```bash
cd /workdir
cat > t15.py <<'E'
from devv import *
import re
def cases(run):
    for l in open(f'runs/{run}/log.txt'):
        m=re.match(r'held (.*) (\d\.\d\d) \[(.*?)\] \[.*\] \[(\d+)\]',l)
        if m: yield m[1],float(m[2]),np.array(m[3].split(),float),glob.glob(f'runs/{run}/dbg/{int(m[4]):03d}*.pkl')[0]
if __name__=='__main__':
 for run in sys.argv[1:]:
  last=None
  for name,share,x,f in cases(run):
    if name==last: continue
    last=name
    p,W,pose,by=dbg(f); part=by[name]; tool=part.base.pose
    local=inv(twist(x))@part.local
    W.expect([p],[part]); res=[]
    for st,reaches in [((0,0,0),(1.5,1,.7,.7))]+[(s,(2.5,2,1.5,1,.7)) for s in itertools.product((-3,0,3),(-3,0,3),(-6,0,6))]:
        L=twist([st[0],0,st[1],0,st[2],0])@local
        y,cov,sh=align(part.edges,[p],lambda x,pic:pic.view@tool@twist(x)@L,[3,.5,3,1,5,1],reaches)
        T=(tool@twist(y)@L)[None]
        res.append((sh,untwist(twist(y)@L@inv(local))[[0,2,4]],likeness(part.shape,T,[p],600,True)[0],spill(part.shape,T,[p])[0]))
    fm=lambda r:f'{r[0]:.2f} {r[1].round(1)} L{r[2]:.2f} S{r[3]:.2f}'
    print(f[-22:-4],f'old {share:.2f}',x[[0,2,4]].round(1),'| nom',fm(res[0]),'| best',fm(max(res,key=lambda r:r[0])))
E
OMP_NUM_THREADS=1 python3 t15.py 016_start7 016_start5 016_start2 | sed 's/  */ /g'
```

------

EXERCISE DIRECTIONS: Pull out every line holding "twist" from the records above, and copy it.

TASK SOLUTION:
    local=inv(twist(x))@part.local
        L=twist([st[0],0,st[1],0,st[2],0])@local
        y,cov,sh=align(part.edges,[p],lambda x,pic:pic.view@tool@twist(x)@L,[3,.5,3,1,5,1],reaches)
        T=(tool@twist(y)@L)[None]
        res.append((sh,untwist(twist(y)@L@inv(local))[[0,2,4]],likeness(part.shape,T,[p],600,True)[0],spill(part.shape,T,[p])[0]))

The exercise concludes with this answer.